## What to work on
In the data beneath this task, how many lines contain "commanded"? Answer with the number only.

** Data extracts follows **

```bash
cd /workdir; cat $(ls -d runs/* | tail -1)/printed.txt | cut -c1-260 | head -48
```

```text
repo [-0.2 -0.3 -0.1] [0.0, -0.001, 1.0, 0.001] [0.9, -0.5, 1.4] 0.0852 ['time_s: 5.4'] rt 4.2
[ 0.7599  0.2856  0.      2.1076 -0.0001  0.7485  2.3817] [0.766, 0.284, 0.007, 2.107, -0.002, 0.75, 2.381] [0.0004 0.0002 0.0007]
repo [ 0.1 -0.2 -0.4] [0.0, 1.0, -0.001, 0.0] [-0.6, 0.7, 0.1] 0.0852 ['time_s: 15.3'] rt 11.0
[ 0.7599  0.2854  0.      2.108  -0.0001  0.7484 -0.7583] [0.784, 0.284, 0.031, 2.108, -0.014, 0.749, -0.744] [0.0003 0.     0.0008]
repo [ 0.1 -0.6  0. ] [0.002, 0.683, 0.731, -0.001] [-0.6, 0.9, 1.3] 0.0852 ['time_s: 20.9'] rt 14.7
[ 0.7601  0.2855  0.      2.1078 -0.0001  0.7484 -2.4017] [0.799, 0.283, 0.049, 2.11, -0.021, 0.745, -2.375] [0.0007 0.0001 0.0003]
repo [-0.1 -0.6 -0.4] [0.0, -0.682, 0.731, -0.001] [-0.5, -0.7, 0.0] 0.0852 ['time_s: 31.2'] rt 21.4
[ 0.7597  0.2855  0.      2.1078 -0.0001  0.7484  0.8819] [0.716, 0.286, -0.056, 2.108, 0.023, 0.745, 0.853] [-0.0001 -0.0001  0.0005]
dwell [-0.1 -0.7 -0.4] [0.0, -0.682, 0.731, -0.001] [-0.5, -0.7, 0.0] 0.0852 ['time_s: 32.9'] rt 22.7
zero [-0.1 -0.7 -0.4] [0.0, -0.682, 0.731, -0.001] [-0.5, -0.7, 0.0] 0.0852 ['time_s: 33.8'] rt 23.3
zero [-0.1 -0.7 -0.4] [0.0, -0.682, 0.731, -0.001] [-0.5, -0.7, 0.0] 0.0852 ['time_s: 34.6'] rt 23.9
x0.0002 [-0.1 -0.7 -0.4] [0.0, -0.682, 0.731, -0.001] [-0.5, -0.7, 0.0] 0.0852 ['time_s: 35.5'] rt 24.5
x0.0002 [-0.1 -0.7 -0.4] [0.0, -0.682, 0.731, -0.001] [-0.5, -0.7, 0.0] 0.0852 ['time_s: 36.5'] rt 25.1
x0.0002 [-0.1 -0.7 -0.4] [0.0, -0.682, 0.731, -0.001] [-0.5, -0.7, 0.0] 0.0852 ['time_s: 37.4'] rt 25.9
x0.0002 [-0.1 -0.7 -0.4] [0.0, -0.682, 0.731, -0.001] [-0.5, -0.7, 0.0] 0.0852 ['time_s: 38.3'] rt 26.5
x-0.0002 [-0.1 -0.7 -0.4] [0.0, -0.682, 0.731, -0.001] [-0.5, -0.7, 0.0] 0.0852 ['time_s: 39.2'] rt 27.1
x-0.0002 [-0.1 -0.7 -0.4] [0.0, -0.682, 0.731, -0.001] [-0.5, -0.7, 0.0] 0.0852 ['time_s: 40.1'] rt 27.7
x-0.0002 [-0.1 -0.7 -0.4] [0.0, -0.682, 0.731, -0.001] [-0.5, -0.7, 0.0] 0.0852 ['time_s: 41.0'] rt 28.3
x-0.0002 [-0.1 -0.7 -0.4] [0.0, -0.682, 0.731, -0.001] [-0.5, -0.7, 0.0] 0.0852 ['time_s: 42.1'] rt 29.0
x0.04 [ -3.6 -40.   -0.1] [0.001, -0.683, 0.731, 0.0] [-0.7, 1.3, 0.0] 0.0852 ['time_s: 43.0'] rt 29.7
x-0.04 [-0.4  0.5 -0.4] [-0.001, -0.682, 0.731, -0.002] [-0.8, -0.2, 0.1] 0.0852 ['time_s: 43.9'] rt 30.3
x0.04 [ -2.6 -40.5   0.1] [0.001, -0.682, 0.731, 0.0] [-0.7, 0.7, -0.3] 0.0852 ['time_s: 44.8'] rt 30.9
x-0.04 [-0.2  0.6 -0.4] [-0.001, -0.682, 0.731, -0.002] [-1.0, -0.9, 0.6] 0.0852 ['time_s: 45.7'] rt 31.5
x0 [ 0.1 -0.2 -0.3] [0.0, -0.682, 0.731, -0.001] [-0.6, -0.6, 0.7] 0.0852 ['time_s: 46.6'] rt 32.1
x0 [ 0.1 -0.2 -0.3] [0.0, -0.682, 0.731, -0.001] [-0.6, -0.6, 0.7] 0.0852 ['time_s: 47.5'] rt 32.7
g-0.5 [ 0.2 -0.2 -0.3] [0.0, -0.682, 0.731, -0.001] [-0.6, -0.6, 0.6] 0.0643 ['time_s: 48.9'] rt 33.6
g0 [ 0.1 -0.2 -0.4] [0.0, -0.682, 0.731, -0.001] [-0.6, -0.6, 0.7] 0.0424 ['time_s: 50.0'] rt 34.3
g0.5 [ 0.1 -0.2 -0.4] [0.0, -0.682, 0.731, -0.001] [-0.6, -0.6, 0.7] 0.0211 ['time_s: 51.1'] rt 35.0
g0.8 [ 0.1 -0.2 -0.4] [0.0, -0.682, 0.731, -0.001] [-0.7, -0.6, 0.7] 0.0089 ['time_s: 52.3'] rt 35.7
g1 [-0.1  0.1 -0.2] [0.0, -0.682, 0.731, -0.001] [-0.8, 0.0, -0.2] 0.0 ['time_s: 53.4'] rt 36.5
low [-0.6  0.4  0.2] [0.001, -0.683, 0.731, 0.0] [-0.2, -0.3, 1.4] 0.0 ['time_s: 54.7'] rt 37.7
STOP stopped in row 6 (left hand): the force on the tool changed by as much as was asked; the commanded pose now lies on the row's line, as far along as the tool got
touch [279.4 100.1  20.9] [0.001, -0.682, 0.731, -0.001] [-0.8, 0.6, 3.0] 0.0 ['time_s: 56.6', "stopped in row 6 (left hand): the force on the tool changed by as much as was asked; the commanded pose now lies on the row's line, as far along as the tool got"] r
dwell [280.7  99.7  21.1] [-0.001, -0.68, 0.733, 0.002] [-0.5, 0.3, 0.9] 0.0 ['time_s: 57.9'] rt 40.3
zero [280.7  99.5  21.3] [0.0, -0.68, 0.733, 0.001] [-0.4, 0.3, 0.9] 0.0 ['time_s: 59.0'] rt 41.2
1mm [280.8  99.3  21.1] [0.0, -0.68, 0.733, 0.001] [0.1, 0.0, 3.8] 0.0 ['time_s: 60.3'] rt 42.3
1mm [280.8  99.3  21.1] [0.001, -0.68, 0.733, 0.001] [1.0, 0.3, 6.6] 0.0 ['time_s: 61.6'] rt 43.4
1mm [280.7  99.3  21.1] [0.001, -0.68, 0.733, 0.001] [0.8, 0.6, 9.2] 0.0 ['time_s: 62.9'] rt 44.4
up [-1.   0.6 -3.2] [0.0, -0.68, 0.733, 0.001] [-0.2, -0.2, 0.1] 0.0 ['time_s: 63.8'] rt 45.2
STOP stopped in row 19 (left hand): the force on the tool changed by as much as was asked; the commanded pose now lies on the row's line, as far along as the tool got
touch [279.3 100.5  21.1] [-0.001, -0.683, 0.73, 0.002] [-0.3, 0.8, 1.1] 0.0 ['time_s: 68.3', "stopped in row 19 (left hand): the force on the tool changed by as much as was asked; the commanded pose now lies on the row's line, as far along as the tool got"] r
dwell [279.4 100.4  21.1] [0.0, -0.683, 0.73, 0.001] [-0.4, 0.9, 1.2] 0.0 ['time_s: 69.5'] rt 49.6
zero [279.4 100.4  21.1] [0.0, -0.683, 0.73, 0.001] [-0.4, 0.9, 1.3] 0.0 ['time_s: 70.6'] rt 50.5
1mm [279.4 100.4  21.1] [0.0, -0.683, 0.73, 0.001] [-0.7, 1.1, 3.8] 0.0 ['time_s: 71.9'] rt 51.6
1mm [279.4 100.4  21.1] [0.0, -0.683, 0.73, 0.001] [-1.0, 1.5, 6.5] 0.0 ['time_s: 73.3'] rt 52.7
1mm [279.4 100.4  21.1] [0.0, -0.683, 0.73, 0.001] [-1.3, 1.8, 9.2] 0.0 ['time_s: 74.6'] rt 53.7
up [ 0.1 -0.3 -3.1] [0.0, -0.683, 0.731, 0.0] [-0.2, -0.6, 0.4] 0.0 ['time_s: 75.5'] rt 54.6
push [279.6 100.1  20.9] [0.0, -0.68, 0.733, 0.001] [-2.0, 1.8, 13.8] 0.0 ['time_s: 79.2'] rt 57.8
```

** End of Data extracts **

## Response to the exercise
4